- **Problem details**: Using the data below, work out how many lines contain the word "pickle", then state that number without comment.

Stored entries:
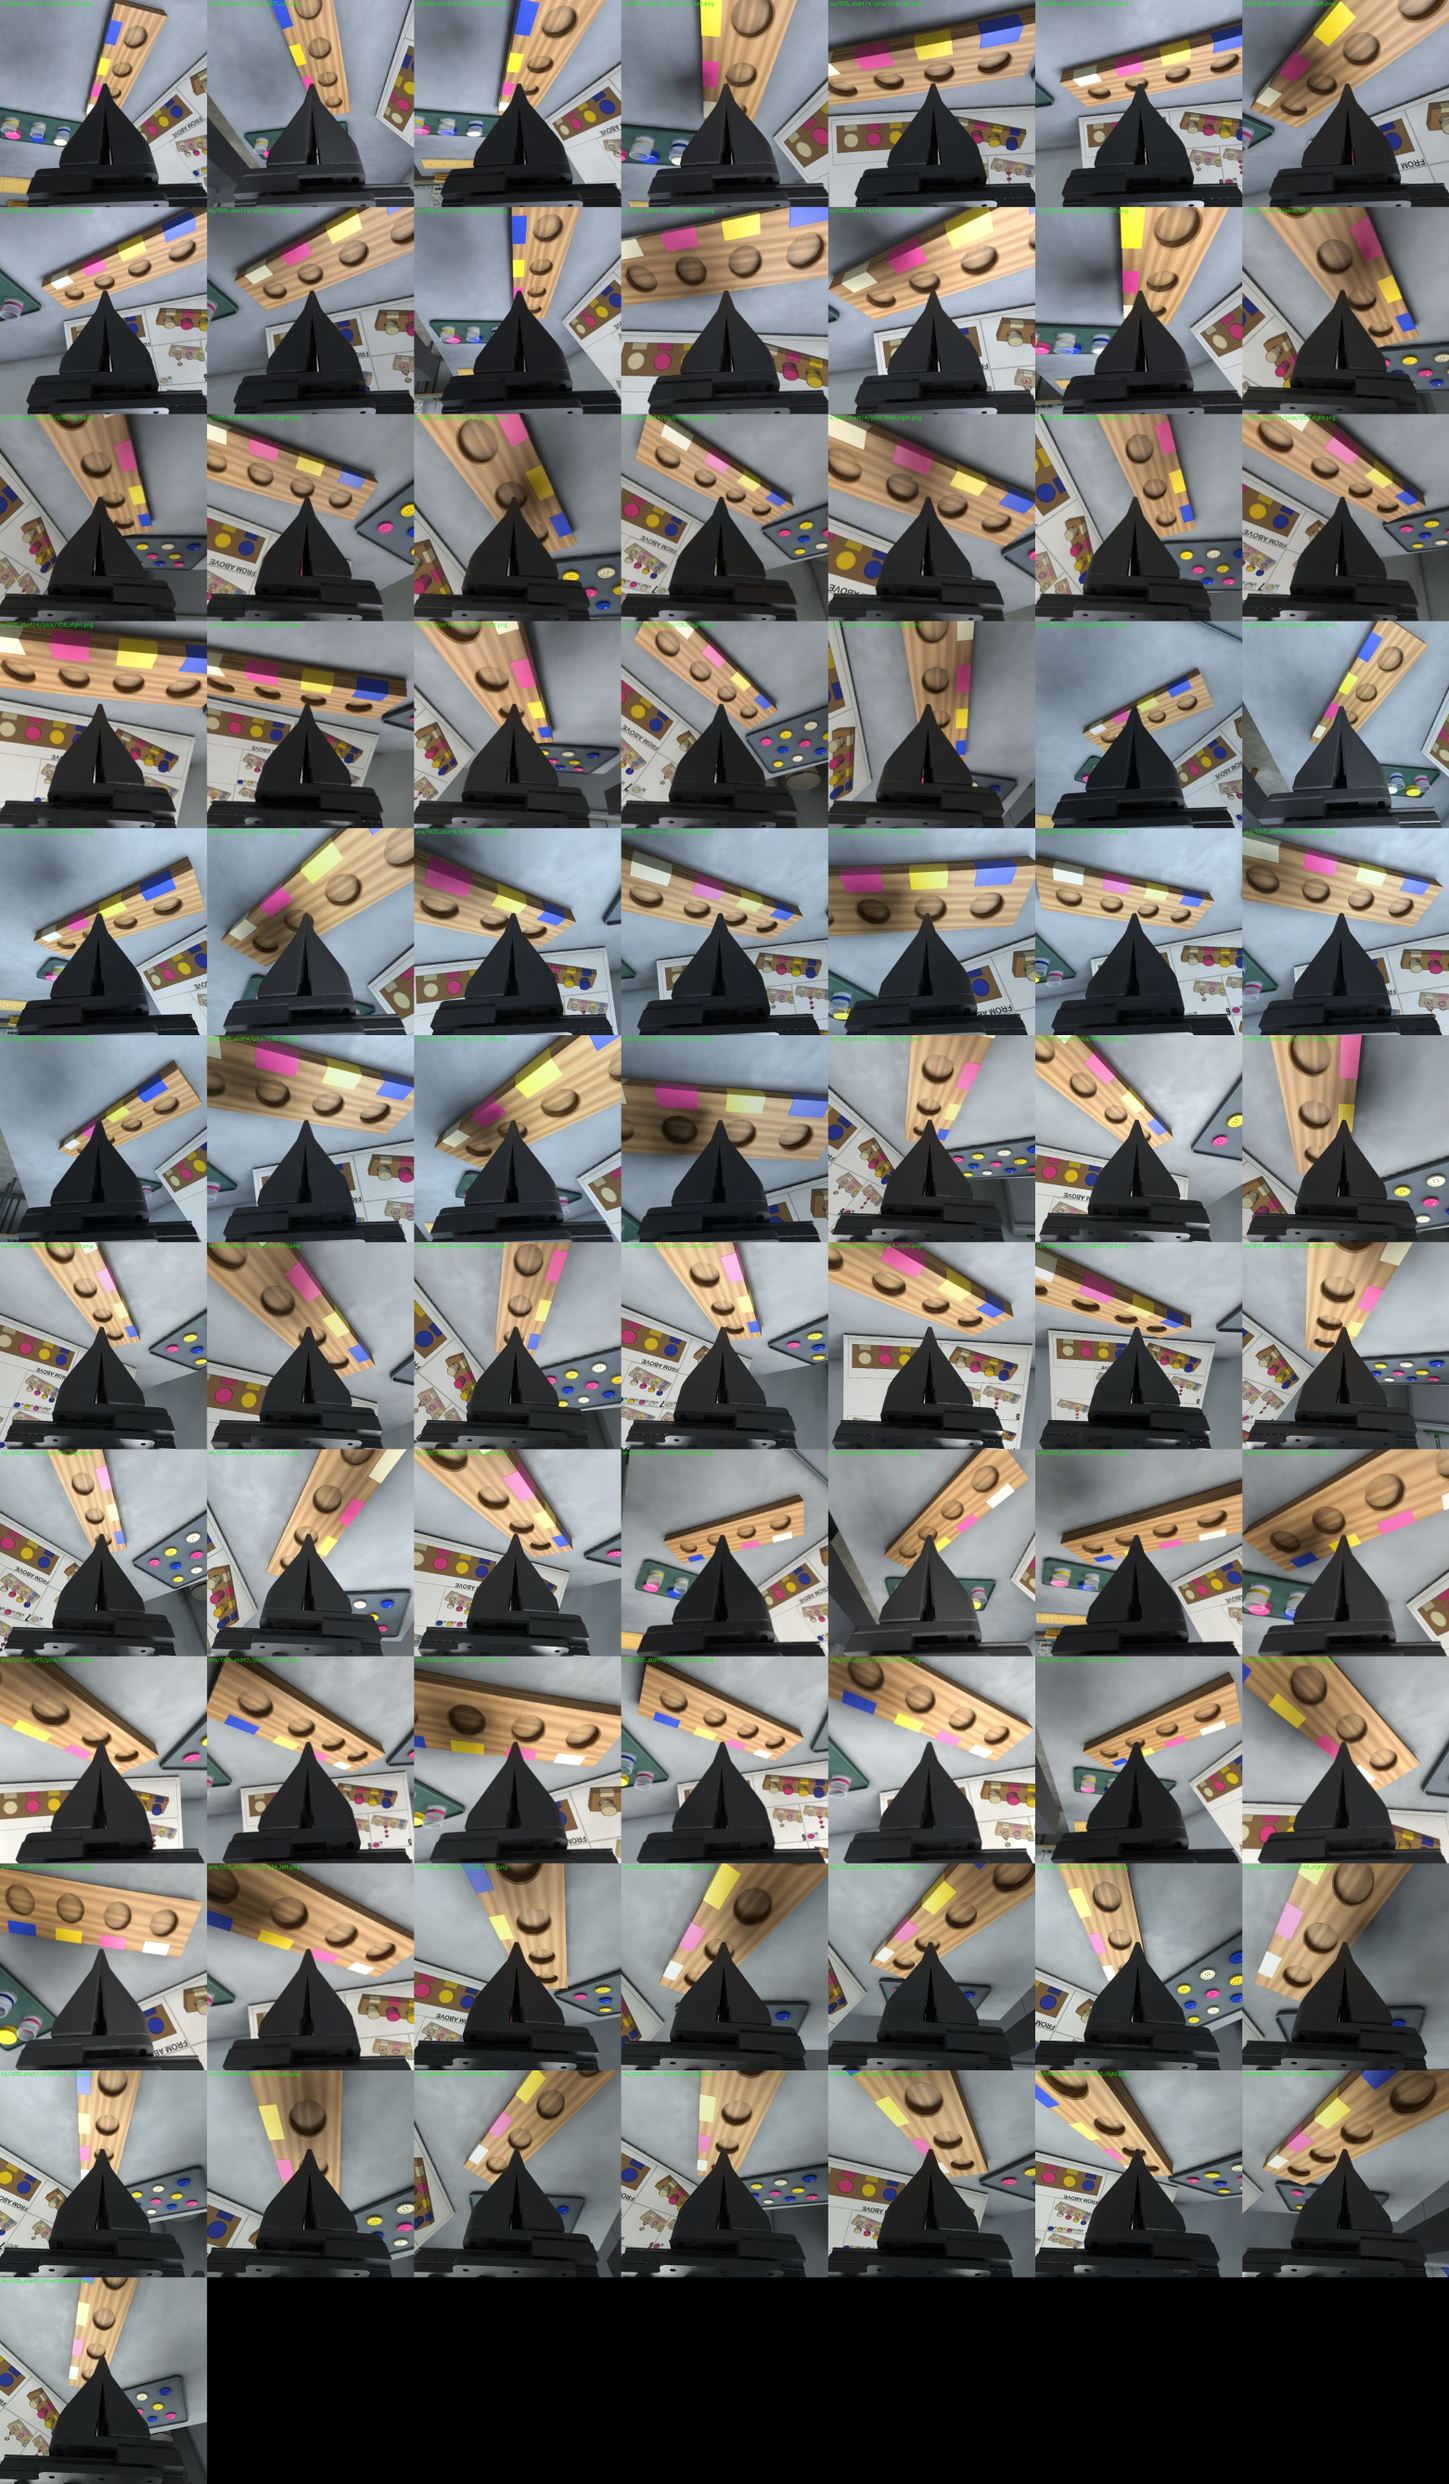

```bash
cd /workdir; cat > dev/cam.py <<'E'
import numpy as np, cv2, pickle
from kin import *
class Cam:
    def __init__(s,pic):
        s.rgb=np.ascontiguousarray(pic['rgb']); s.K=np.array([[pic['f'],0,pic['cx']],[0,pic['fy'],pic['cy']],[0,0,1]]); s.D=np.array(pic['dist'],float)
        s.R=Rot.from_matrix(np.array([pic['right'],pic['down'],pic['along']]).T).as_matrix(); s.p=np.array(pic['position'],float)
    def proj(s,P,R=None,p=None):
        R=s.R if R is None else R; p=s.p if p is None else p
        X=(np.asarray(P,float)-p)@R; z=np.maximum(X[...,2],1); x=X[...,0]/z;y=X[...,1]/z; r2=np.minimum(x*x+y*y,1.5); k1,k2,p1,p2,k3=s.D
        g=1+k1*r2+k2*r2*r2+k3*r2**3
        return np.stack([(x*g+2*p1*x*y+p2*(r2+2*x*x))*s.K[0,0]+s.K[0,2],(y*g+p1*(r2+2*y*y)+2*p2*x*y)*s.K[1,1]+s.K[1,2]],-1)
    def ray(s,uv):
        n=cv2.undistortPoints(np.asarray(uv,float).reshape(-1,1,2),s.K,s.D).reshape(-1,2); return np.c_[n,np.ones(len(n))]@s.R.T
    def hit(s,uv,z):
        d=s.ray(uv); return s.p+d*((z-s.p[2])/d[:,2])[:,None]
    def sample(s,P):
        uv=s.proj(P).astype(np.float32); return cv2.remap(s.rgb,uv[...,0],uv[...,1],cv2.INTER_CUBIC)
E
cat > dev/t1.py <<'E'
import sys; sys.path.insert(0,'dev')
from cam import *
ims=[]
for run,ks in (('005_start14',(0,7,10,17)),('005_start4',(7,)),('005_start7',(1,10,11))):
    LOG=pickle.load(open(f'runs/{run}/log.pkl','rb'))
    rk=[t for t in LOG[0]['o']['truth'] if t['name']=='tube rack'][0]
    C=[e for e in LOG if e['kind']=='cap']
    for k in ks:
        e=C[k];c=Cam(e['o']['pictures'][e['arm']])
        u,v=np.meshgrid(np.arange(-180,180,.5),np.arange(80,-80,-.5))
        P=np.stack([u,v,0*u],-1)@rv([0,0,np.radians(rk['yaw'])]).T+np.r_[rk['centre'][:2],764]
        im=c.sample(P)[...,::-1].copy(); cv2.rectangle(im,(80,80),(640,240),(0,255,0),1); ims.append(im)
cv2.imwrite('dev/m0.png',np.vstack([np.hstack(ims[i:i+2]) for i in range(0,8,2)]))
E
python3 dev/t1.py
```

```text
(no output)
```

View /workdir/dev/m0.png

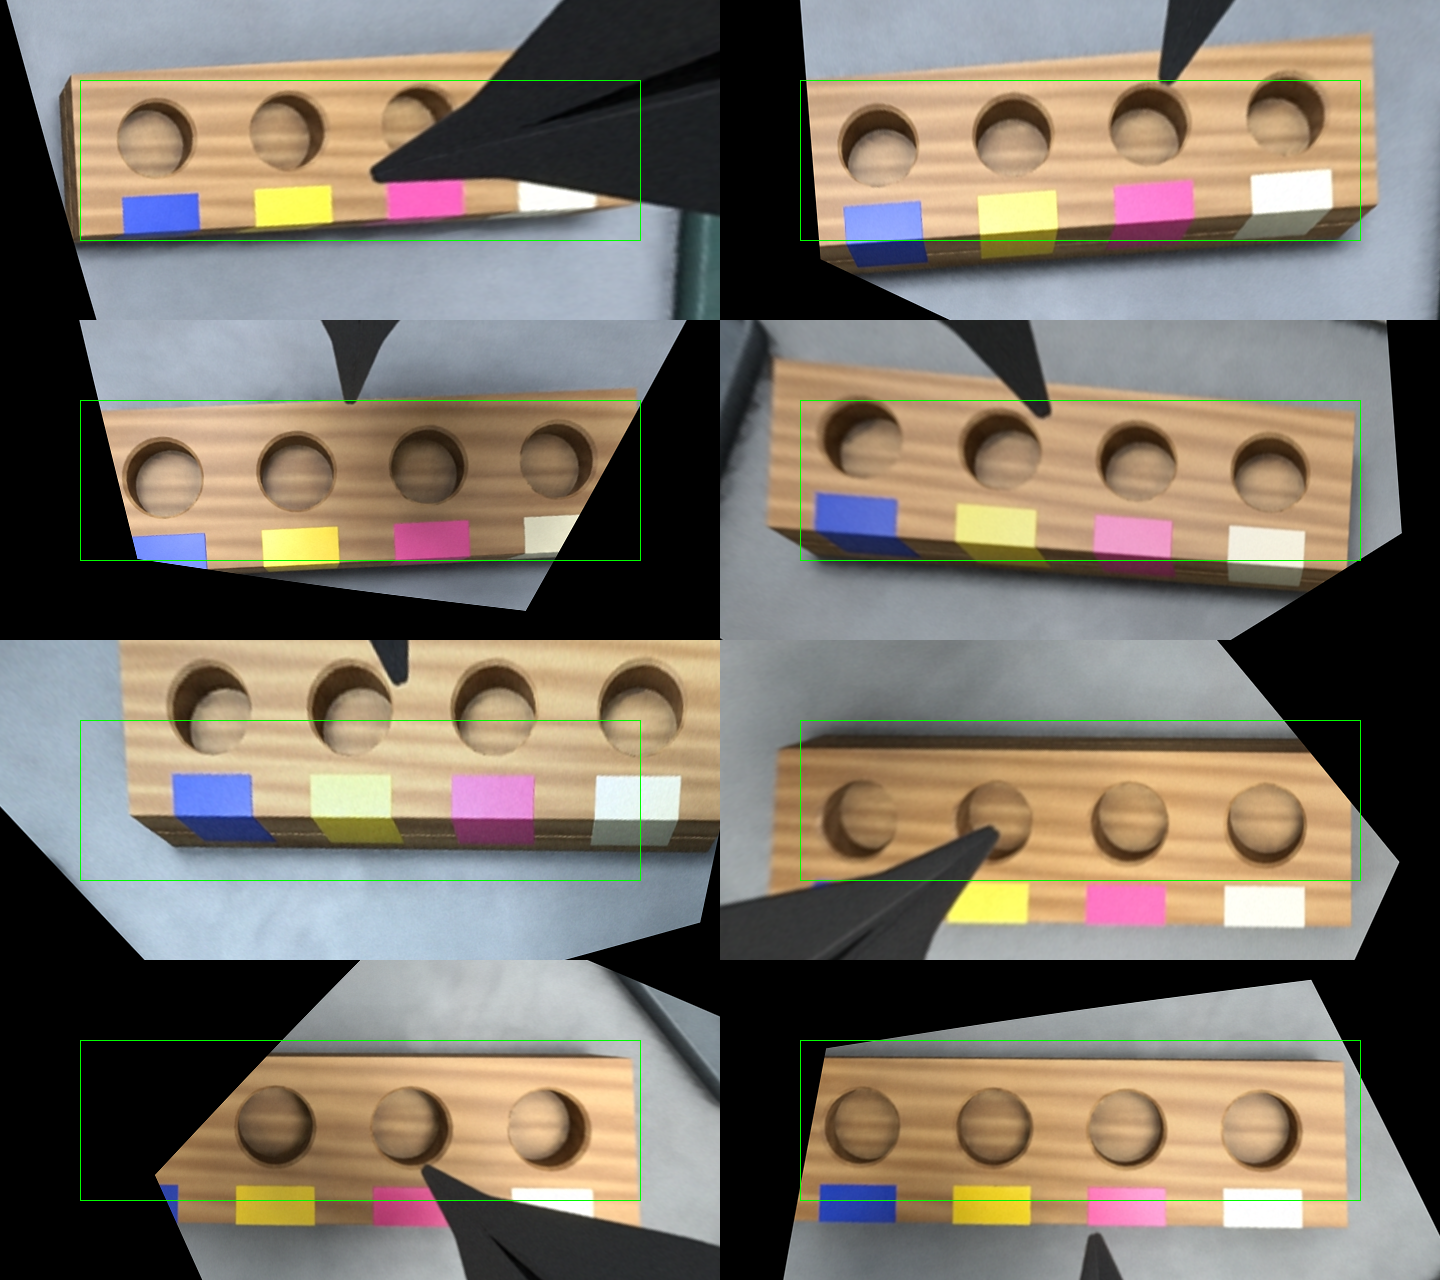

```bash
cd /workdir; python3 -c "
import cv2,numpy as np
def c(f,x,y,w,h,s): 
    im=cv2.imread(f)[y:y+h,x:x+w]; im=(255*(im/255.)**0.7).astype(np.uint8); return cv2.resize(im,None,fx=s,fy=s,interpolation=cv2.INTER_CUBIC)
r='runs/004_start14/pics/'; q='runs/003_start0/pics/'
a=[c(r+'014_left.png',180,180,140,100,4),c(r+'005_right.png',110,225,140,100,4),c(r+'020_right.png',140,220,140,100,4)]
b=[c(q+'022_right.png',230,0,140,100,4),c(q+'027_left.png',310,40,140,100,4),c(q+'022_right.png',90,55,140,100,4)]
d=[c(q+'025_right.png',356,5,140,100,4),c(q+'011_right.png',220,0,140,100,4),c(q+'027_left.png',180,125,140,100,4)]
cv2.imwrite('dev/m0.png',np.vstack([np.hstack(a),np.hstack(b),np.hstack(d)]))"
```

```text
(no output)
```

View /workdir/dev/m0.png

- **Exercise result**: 2